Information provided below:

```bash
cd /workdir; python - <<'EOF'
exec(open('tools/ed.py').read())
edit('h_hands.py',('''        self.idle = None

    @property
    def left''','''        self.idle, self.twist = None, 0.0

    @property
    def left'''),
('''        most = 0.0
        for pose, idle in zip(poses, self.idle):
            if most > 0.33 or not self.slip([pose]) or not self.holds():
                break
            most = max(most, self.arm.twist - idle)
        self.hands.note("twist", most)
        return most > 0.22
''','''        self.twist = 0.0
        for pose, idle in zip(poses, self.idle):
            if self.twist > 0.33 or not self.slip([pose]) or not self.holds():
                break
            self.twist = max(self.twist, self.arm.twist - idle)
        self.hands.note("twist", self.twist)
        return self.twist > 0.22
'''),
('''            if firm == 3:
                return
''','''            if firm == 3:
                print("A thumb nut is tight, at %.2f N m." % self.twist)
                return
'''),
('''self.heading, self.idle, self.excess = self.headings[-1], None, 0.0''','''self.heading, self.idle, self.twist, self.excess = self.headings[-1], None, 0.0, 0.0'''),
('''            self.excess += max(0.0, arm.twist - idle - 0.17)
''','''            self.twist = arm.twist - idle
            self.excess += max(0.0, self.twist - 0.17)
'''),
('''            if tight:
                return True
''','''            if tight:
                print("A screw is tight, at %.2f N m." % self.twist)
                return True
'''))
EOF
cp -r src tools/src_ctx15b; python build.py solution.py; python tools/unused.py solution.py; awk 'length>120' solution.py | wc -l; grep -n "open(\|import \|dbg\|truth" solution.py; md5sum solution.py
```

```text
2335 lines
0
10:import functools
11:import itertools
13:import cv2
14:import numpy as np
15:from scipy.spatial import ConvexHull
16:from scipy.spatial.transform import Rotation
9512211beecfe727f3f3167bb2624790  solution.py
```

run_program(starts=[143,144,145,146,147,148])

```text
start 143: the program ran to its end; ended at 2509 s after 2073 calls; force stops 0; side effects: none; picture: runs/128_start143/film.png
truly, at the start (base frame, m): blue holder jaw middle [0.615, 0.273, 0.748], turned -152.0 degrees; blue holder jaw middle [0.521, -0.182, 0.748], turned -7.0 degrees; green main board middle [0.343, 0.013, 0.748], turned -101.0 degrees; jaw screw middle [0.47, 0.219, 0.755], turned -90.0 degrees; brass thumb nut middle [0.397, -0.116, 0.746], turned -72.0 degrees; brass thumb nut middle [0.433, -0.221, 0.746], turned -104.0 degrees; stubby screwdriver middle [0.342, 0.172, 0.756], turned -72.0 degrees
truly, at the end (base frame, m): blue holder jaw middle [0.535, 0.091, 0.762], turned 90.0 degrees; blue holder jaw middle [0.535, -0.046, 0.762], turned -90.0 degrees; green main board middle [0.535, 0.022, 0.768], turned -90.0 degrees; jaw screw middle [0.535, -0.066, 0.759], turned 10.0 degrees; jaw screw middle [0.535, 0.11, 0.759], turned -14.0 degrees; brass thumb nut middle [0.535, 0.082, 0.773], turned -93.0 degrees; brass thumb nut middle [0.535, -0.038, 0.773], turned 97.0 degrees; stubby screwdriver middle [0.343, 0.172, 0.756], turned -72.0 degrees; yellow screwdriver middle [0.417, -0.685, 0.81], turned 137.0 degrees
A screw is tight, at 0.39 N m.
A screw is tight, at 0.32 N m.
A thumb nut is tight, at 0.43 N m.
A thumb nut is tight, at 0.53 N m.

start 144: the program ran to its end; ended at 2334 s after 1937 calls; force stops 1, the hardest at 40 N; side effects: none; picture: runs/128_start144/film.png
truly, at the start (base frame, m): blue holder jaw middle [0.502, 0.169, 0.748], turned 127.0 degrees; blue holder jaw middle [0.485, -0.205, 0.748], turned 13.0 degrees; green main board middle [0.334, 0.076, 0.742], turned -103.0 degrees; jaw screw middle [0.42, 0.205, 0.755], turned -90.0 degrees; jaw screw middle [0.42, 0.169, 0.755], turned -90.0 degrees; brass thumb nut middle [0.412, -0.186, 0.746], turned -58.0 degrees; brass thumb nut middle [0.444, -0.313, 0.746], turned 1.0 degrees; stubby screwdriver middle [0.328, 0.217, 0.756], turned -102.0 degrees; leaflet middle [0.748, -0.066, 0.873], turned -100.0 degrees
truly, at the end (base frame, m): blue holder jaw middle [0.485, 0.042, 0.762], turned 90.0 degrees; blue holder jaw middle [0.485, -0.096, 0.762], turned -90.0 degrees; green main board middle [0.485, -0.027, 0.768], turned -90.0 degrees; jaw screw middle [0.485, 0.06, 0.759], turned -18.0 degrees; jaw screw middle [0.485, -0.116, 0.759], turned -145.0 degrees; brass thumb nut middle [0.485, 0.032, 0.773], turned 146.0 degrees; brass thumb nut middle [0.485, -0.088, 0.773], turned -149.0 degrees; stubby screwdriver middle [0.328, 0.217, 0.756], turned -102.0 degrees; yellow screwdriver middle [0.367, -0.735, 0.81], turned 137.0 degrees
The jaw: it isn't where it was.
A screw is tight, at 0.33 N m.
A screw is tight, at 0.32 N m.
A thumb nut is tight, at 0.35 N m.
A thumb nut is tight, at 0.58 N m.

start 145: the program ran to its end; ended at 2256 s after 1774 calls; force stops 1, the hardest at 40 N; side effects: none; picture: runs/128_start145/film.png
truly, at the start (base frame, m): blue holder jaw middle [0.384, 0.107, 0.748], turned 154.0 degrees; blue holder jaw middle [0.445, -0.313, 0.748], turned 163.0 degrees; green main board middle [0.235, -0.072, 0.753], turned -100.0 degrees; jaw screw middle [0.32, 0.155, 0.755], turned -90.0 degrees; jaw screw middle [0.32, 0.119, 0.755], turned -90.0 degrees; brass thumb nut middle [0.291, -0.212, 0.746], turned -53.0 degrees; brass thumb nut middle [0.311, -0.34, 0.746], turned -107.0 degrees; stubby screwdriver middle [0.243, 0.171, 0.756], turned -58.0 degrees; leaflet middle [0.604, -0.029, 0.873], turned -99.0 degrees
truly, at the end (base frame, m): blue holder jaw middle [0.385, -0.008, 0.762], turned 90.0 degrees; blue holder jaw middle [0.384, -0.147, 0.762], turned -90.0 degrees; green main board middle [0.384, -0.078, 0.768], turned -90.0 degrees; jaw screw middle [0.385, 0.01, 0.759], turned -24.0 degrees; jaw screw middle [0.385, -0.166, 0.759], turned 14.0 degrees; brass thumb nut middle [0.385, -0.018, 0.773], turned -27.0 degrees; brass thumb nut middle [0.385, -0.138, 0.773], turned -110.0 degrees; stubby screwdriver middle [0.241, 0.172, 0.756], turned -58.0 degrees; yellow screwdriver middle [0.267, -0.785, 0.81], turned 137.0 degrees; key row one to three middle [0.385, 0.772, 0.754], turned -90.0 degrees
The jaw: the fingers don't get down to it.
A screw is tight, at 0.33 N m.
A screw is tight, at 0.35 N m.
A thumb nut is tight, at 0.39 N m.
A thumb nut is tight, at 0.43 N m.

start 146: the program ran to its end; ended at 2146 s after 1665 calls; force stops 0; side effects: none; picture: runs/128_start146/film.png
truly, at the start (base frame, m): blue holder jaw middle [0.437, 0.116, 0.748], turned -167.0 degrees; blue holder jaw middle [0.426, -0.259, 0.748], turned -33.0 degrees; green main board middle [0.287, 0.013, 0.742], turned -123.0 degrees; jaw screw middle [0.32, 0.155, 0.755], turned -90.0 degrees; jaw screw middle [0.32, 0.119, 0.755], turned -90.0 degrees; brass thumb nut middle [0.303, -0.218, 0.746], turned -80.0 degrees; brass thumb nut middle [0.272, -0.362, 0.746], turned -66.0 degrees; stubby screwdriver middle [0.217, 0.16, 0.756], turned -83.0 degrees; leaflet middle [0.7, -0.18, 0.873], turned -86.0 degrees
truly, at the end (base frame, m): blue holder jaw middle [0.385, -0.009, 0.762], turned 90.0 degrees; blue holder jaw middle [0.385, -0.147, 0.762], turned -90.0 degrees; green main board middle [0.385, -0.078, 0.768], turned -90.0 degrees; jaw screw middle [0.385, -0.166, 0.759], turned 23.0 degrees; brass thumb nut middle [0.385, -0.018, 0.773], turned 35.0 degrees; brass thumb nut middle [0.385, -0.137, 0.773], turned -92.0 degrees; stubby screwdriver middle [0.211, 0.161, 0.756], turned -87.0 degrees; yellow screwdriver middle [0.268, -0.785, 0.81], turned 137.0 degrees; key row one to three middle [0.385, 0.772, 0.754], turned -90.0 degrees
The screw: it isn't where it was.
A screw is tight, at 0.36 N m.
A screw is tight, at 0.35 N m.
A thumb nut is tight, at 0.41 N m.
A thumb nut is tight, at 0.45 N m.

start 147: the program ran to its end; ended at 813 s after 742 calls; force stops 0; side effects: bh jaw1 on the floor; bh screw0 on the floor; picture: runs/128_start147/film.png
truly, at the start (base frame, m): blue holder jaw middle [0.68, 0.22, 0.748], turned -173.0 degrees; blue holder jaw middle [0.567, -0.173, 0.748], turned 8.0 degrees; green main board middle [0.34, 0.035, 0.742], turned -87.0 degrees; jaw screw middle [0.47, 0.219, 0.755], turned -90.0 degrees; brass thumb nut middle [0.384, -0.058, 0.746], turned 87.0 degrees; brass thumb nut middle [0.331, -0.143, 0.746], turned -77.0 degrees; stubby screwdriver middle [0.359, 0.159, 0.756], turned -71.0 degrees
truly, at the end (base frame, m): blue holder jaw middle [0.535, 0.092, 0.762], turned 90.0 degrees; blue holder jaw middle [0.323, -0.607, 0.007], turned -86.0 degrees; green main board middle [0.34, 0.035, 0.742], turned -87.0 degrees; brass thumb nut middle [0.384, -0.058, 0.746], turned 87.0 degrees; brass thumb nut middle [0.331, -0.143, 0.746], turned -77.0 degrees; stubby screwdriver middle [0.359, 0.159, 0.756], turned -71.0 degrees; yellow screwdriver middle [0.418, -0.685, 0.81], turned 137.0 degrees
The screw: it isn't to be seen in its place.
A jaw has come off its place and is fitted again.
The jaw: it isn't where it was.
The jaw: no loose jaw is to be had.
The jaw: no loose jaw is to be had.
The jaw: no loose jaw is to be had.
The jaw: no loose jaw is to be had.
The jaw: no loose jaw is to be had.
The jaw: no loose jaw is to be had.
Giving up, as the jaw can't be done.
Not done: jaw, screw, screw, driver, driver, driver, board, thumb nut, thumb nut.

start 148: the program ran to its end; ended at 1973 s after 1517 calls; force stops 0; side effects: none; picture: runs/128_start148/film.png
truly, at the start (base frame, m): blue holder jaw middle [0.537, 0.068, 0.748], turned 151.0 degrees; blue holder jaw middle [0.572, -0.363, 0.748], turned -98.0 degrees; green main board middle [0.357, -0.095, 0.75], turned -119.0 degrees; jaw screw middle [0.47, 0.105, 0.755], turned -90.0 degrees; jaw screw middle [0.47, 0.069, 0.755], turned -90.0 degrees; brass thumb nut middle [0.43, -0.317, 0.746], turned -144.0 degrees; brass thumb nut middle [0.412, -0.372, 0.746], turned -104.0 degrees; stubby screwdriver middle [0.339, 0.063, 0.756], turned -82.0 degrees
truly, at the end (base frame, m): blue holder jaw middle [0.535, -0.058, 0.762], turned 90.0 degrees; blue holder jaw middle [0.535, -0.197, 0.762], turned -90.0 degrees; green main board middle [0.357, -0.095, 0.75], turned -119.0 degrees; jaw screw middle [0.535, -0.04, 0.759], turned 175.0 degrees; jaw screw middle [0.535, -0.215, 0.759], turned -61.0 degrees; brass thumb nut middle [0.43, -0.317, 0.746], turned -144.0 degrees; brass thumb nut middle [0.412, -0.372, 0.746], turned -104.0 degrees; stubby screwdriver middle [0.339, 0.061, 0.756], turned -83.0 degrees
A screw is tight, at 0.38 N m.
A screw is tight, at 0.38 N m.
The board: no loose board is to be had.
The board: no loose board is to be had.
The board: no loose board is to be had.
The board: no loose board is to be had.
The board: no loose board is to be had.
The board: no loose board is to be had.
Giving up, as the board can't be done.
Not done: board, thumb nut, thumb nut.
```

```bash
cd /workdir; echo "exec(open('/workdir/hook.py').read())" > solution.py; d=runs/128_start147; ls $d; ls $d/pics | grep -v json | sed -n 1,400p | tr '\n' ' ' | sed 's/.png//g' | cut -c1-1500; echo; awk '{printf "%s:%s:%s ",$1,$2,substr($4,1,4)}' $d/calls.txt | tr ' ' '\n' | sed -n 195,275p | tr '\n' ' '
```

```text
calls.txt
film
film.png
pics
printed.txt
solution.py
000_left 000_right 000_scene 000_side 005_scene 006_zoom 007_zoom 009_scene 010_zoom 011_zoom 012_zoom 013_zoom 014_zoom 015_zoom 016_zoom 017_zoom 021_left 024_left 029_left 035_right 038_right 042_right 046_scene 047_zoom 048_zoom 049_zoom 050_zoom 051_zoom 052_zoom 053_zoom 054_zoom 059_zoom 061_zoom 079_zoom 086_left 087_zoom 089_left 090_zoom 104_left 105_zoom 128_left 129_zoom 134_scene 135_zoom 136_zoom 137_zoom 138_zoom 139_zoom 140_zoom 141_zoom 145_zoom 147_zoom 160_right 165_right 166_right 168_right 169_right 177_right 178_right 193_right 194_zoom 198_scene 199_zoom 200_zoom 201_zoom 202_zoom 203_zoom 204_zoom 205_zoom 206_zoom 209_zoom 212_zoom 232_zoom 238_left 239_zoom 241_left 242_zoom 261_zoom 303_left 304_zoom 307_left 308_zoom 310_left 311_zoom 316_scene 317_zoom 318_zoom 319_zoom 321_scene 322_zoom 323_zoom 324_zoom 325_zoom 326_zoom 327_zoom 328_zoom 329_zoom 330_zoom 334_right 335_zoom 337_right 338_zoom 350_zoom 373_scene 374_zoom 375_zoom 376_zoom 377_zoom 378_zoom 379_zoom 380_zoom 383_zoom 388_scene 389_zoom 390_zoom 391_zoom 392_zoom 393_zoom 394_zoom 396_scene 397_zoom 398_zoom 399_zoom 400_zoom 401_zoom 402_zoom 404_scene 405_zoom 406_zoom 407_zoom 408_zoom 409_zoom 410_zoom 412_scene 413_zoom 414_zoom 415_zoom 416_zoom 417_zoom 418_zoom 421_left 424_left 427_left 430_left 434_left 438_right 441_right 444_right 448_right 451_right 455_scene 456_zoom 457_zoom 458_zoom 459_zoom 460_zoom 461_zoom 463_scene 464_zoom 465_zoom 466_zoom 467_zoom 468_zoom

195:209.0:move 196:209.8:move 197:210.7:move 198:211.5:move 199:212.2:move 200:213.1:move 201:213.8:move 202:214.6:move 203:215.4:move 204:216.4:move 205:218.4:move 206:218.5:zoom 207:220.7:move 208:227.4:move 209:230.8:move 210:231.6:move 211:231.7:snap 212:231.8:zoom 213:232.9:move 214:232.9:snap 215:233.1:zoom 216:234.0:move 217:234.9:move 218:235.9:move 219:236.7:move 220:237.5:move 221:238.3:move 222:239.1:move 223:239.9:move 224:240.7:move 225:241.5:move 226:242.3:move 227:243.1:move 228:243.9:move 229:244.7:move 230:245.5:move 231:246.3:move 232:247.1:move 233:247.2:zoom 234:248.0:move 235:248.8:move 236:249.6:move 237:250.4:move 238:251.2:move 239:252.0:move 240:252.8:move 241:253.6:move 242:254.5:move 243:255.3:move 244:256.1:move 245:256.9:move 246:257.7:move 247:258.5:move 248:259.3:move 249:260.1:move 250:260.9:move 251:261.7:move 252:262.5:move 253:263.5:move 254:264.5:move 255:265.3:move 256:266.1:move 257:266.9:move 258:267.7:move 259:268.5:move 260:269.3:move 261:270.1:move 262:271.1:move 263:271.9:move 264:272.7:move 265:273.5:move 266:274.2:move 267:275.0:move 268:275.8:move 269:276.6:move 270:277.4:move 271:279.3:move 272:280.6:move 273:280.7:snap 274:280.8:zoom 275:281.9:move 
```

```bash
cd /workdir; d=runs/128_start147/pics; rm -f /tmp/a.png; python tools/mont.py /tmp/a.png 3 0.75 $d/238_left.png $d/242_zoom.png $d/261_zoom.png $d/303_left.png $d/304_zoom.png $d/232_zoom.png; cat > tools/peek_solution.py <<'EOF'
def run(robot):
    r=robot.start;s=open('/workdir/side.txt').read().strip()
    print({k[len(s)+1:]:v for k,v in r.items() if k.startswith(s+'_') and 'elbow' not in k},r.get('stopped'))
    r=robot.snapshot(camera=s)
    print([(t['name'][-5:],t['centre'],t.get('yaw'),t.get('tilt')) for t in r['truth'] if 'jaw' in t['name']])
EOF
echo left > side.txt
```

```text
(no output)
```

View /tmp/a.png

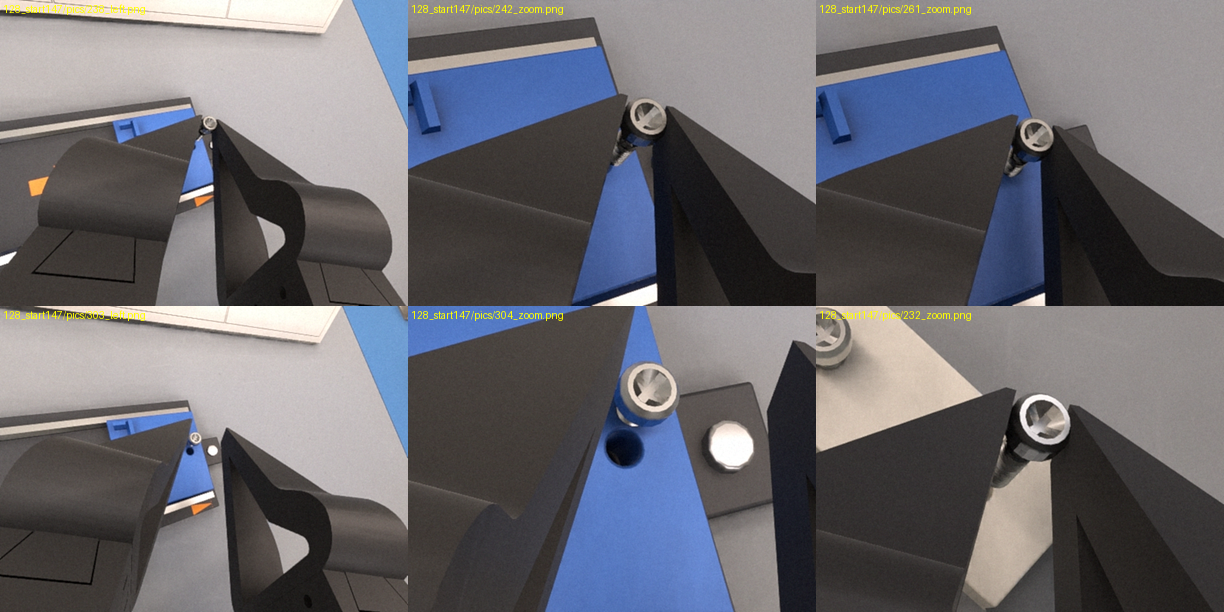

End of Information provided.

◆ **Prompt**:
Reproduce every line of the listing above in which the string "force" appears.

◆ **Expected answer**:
start 143: the program ran to its end; ended at 2509 s after 2073 calls; force stops 0; side effects: none; picture: runs/128_start143/film.png
start 144: the program ran to its end; ended at 2334 s after 1937 calls; force stops 1, the hardest at 40 N; side effects: none; picture: runs/128_start144/film.png
start 145: the program ran to its end; ended at 2256 s after 1774 calls; force stops 1, the hardest at 40 N; side effects: none; picture: runs/128_start145/film.png
start 146: the program ran to its end; ended at 2146 s after 1665 calls; force stops 0; side effects: none; picture: runs/128_start146/film.png
start 147: the program ran to its end; ended at 813 s after 742 calls; force stops 0; side effects: bh jaw1 on the floor; bh screw0 on the floor; picture: runs/128_start147/film.png
start 148: the program ran to its end; ended at 1973 s after 1517 calls; force stops 0; side effects: none; picture: runs/128_start148/film.png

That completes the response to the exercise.